Aging of maraging steel welds during aluminium alloy die casting

The aim of this study is to evaluate precipitation annealing of 18% Ni maraging steel repair welds during aluminium die casting and to predict the prolonged in-service tool life. The emphasis of this study is the influence of post-weld precipitation annealing heat treatment and aluminium die casting thermal cycling on metallurgical and mechanical properties. A series of specimens of 1.2344 tool steel is prepared to which 1.6356 maraging steel is GTA weld cladded. Analysis of weld microstructure and hardness is made in order to understand the metallurgical processes during heat treatment at elevated temperatures and at prolonged time. The Response Surface (RS) model for prediction of hardness after heat treatment is developed. To the edges of immersion test specimens 1.6356 maraging steel is GTA welded. The edges are machined to the final edge geometry. Two specimens are tested in as-welded condition and two in optimally aged condition. Testing is preformed on developed immersion test apparatus, which enables the simulation of thermal fatigue during aluminium die casting.

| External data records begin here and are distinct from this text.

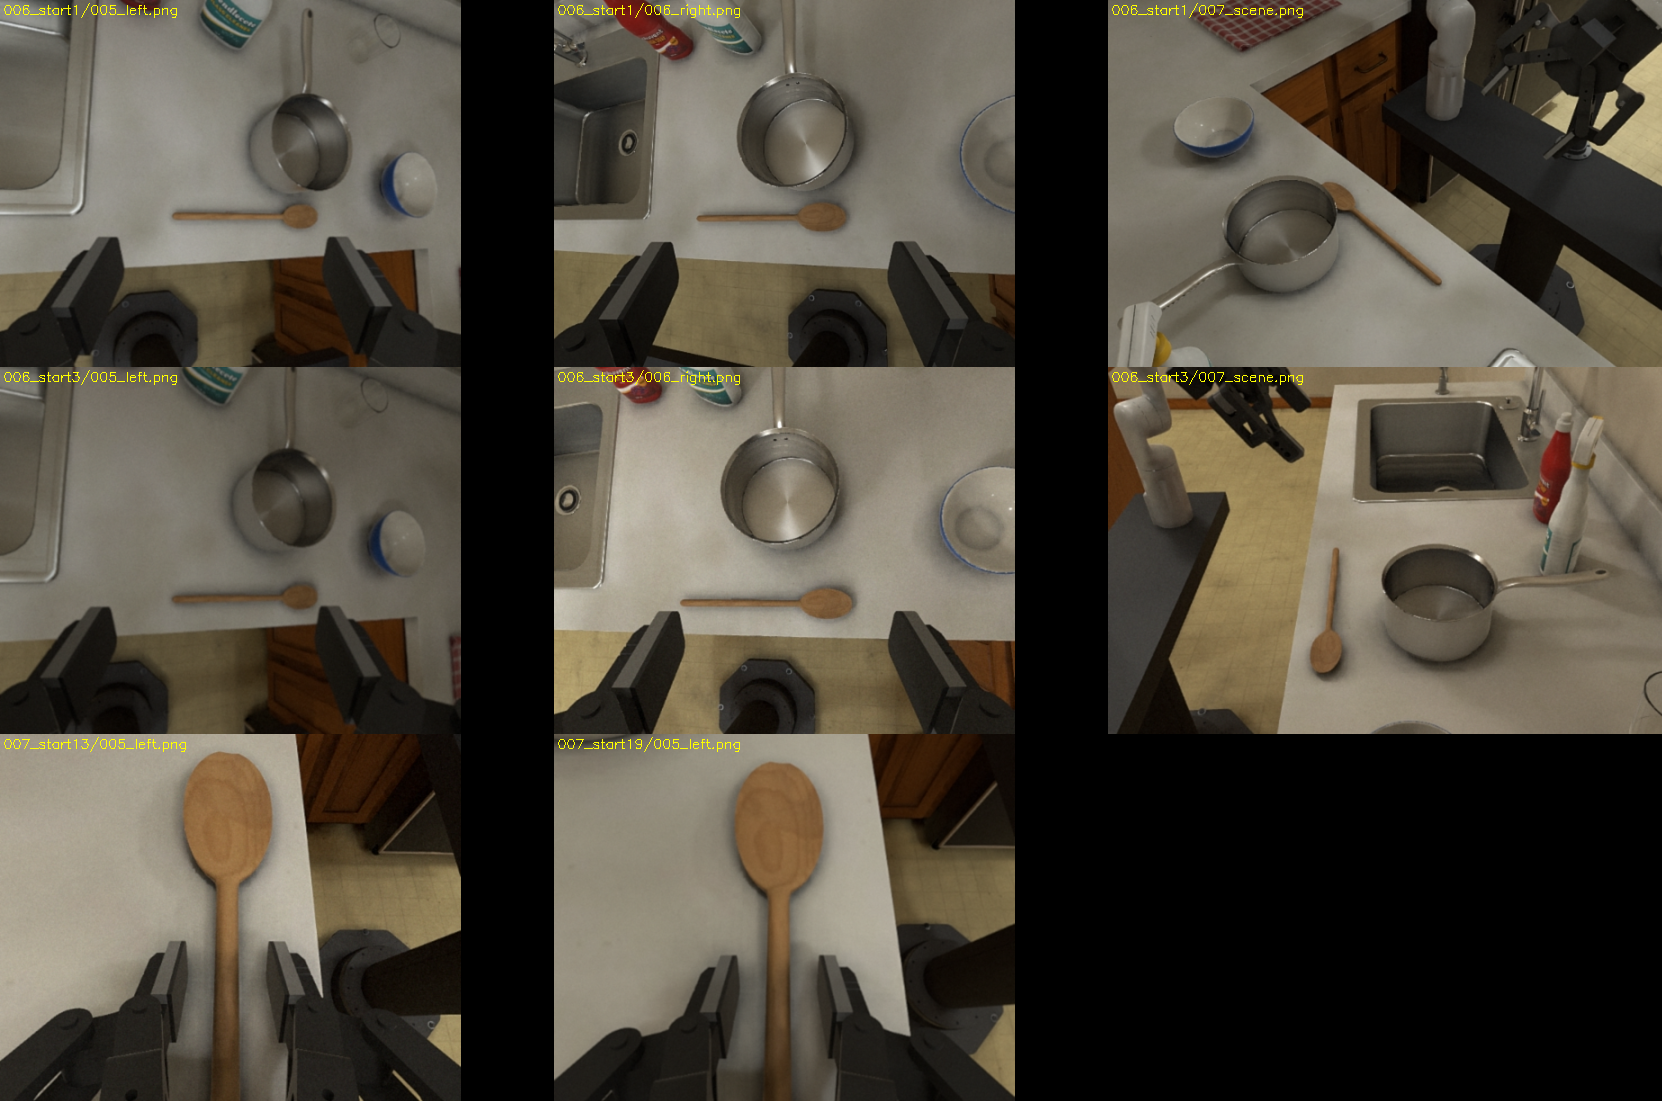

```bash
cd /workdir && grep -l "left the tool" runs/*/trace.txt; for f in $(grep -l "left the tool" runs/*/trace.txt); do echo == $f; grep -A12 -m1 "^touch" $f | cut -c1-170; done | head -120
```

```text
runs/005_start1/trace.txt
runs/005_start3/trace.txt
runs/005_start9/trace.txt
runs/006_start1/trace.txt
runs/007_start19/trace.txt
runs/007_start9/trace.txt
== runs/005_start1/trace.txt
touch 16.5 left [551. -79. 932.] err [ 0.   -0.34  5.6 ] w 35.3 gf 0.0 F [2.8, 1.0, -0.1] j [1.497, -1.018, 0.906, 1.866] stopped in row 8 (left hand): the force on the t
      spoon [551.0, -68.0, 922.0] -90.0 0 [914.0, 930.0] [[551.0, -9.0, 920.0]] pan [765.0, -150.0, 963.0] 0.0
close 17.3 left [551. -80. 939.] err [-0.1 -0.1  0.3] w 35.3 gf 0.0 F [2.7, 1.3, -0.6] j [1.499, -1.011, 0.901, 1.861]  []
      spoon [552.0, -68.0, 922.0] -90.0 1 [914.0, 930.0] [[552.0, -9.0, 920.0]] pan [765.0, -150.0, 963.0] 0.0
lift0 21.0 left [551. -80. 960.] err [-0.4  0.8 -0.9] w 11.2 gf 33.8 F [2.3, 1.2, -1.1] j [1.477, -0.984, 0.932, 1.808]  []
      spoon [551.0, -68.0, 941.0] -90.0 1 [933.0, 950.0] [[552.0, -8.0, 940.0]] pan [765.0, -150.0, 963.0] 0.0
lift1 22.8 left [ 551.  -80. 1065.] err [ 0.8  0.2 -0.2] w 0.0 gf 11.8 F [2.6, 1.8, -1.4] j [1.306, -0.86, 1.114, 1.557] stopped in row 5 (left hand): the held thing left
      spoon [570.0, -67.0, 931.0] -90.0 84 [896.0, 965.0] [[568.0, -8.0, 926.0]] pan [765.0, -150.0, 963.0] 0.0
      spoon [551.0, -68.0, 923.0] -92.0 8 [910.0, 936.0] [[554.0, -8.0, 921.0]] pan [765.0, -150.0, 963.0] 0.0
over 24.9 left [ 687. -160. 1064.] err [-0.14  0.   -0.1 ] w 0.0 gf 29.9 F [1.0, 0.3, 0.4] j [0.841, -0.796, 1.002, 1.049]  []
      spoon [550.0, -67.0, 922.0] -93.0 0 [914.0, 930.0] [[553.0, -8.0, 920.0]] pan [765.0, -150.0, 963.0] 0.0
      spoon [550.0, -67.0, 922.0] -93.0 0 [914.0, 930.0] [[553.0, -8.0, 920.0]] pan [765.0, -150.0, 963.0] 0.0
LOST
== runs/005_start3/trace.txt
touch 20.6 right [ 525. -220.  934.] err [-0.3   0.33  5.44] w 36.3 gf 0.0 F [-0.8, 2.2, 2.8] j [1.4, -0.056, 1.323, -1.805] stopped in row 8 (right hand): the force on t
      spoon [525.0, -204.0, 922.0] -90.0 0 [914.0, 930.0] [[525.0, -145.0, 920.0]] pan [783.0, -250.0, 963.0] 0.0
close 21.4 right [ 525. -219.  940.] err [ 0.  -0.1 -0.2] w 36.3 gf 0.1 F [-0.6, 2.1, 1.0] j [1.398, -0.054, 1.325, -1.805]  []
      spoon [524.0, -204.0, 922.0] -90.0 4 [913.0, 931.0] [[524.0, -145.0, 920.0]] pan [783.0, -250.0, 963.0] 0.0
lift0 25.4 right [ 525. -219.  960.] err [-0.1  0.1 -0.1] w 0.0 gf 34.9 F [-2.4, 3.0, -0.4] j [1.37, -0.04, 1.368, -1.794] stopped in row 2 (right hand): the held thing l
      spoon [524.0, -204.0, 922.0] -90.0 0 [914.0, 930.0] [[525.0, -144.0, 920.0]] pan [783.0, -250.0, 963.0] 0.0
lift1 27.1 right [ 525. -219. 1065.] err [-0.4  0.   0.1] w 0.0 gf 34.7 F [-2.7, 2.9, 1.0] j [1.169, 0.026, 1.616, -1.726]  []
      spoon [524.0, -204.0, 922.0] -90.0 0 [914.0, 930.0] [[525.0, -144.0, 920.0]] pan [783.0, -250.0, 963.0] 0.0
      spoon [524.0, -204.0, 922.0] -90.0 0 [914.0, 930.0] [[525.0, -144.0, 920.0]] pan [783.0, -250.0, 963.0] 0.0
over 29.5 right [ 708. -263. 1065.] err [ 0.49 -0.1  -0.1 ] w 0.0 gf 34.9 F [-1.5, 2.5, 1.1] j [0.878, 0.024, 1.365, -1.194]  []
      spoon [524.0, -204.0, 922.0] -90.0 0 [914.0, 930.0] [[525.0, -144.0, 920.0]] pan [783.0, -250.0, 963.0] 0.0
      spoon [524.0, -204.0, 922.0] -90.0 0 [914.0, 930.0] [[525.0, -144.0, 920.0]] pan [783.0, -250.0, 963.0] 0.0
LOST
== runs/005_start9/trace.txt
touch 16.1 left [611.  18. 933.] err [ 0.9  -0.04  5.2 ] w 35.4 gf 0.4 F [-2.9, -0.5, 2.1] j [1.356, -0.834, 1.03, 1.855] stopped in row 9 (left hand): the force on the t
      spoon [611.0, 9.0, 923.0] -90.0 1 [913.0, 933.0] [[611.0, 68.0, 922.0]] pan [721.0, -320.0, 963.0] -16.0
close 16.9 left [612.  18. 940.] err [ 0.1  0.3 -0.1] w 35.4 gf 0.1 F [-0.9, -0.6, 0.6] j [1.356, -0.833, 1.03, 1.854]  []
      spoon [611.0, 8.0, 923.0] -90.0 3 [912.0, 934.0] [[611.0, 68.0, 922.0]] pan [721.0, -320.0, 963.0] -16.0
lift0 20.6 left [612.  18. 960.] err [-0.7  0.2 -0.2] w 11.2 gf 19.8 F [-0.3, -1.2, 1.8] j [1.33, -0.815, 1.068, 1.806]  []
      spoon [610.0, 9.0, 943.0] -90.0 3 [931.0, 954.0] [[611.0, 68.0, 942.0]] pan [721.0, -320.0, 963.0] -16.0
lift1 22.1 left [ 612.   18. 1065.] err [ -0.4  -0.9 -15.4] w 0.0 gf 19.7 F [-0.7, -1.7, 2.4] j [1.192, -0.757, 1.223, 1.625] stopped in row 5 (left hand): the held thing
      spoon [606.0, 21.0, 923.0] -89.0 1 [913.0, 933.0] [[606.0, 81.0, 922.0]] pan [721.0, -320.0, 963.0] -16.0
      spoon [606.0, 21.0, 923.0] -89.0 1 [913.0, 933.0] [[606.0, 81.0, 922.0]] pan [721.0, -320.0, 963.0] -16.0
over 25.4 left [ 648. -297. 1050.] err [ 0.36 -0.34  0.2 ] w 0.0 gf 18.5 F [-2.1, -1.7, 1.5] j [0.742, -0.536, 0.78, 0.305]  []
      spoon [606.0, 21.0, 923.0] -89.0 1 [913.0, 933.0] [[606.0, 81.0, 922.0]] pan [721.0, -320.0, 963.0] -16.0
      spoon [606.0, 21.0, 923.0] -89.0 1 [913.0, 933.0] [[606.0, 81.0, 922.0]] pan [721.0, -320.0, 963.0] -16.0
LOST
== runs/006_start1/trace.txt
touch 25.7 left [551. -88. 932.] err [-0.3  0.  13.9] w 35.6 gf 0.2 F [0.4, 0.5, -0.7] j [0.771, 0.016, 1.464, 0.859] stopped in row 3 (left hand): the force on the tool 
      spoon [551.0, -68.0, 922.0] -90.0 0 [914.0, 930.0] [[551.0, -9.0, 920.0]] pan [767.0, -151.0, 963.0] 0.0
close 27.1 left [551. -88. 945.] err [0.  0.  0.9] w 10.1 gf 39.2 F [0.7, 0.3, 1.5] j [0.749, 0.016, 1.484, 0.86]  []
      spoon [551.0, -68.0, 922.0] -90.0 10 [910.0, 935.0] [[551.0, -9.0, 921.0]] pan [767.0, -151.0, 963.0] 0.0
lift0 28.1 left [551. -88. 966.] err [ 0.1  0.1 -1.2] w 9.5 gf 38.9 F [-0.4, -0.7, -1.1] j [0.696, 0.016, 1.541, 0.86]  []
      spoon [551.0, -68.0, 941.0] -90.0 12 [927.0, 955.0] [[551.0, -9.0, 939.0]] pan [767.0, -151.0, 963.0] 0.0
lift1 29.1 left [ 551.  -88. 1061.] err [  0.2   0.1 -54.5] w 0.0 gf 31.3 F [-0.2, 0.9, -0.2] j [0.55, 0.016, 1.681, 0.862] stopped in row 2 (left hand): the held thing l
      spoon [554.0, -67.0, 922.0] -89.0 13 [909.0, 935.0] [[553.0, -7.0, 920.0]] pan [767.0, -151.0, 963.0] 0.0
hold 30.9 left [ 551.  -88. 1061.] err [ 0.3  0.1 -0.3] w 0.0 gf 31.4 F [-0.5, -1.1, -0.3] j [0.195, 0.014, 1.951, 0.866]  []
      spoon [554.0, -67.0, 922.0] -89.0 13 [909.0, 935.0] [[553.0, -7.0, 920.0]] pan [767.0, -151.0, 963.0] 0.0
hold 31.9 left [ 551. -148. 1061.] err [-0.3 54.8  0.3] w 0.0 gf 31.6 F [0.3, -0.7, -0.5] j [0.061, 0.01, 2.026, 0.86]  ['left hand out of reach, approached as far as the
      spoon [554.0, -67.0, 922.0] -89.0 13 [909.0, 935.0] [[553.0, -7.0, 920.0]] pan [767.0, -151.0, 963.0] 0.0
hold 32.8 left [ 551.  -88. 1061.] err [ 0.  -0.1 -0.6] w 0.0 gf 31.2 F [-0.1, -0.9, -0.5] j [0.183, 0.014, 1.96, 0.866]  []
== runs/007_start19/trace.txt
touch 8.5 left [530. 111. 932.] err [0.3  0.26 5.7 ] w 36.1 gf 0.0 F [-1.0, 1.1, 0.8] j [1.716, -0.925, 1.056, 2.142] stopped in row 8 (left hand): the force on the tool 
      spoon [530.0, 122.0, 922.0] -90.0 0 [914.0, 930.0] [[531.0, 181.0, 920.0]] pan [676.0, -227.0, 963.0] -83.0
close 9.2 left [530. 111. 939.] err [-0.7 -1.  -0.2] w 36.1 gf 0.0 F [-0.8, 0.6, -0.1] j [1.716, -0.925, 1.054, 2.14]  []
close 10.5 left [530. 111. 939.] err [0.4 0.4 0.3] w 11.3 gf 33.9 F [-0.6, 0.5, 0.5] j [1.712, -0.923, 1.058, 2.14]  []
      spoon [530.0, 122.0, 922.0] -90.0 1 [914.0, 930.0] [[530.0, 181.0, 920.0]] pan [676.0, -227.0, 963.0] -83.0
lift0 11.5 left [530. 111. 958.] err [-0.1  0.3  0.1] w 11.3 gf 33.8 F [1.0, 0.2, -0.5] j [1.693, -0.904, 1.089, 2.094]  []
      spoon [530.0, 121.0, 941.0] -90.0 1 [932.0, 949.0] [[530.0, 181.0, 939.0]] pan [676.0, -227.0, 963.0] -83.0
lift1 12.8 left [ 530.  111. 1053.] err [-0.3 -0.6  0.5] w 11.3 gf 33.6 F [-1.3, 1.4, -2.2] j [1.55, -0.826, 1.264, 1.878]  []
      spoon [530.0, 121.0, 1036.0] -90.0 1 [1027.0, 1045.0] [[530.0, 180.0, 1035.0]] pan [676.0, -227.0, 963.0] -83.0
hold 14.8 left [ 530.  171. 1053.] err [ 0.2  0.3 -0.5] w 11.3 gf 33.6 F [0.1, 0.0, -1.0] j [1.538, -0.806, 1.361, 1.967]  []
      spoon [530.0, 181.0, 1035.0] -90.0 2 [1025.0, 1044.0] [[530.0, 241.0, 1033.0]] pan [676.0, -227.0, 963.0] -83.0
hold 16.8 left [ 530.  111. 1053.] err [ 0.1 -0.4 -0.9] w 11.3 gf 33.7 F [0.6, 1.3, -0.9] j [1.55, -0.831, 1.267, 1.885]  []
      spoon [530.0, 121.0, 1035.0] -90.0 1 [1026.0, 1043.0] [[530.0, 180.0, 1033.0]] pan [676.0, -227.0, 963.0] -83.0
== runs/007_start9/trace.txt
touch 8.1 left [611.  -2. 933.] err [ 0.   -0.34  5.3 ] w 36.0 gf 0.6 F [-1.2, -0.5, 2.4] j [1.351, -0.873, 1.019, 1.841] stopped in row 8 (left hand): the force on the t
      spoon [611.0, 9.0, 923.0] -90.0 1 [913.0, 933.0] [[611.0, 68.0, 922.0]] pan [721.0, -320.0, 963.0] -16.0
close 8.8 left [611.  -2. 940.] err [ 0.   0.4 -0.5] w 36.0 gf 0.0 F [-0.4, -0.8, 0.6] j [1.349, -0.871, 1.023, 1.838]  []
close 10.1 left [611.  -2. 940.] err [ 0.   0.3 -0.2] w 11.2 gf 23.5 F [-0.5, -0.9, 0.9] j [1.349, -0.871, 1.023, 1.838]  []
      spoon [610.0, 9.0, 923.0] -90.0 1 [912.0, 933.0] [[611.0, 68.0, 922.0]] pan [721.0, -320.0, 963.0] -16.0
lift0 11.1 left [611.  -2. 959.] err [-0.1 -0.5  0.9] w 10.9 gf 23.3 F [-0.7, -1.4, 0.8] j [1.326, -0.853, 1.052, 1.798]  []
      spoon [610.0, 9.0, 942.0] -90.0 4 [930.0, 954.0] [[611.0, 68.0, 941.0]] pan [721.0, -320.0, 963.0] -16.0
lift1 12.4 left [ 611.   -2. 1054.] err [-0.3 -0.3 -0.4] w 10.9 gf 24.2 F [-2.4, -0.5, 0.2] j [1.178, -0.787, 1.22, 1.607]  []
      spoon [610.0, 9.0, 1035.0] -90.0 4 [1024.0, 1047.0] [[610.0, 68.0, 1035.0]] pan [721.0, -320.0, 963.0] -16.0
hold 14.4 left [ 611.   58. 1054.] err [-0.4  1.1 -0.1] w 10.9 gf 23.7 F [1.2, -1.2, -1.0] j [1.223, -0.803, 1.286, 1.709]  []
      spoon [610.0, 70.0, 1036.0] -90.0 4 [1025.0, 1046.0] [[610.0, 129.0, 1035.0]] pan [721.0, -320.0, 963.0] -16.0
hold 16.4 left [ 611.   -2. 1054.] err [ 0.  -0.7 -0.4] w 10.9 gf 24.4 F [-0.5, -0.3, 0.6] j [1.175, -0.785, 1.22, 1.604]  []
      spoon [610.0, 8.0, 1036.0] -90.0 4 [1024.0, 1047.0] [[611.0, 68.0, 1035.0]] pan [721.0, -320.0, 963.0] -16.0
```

After completion of a particular number of thermal fatigue cycles the weld microstructure and hardness is evaluated. Based on these results a hypothetical model for prediction of precipitation annealing time during aluminium die casting is proposed. The results showed that tool heating takes place at 25% of molten metal injection time, preparing conditions for precipitation annealing at 15% of injection time, and precipitation annealing at 60% of injection time. These results, together with a finite element (FE) model for prediction of tool temperature and RS model for prediction of hardness after precipitation annealing, enable accurate prediction of maraging steel tool hardness after particular number of die casting cycles and consequently in-service tool life.